Prawo i Sprawiedliwość, a może właściwiej byłoby napisać – Jarosław Kaczyński – nie zatrzymuje się w przyznawaniu dodatków pieniężnych emerytom. Tym razem mowa o -nastkach. Jest niemal pewne, że rząd wdroży zmiany, które polscy emeryci przyjmą z niemałym entuzjazmem.
Emerytura przeciętnego Polaka jeszcze 10 lat temu bez cienia przesady mogła być określana jako głodowa. Jednakże od kilku lat regularnie wdrażane są waloryzacje, przyznawane dodatki, a także 13. i 14 emerytury. Dzięki temu seniorzy otrzymują od ZUS znacznie większe pieniądze, niż chociażby kilka lat temu.

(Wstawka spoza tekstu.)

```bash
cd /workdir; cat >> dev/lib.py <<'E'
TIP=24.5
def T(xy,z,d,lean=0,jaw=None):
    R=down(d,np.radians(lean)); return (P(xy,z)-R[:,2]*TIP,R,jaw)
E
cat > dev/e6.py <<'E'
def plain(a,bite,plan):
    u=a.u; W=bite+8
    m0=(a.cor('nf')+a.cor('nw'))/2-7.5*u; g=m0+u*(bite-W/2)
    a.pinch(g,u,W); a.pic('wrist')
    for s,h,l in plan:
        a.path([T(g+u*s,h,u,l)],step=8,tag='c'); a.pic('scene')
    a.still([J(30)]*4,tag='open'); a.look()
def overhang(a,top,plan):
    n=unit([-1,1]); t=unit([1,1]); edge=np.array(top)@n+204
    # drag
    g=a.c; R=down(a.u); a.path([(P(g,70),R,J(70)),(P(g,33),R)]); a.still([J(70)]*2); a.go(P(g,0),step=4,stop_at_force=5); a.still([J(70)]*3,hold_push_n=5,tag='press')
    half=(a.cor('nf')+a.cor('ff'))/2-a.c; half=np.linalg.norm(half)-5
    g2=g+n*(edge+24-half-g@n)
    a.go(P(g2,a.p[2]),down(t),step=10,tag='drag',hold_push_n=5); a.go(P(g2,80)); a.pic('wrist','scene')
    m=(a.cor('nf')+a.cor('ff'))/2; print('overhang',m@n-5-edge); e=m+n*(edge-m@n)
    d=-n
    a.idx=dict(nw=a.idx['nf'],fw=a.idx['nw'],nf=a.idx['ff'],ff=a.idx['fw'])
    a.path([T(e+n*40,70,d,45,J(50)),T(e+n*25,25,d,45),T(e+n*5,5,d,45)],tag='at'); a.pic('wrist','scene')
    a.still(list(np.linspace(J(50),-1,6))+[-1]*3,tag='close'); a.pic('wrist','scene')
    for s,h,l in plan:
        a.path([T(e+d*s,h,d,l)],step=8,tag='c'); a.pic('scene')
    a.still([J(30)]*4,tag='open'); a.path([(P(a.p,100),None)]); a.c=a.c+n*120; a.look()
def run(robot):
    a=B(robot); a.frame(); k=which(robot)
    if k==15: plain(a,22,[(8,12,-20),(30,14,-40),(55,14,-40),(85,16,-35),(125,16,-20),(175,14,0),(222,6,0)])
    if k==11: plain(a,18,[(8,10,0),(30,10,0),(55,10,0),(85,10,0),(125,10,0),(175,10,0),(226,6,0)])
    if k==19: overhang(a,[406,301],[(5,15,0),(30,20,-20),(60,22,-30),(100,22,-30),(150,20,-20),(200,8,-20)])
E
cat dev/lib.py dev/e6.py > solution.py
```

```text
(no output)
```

Co by o obecnej władzy nie mówić, seniorom pomogła wydatnie. Dodatkowo uproszczono system, dzięki czemu o dodatkowe świadczenia emeryt nie musi składać dodatkowych wniosków. Albowiem ZUS wypłaca środki „z automatu” każdemu beneficjentowi, który spełnia warunki określone przez rząd.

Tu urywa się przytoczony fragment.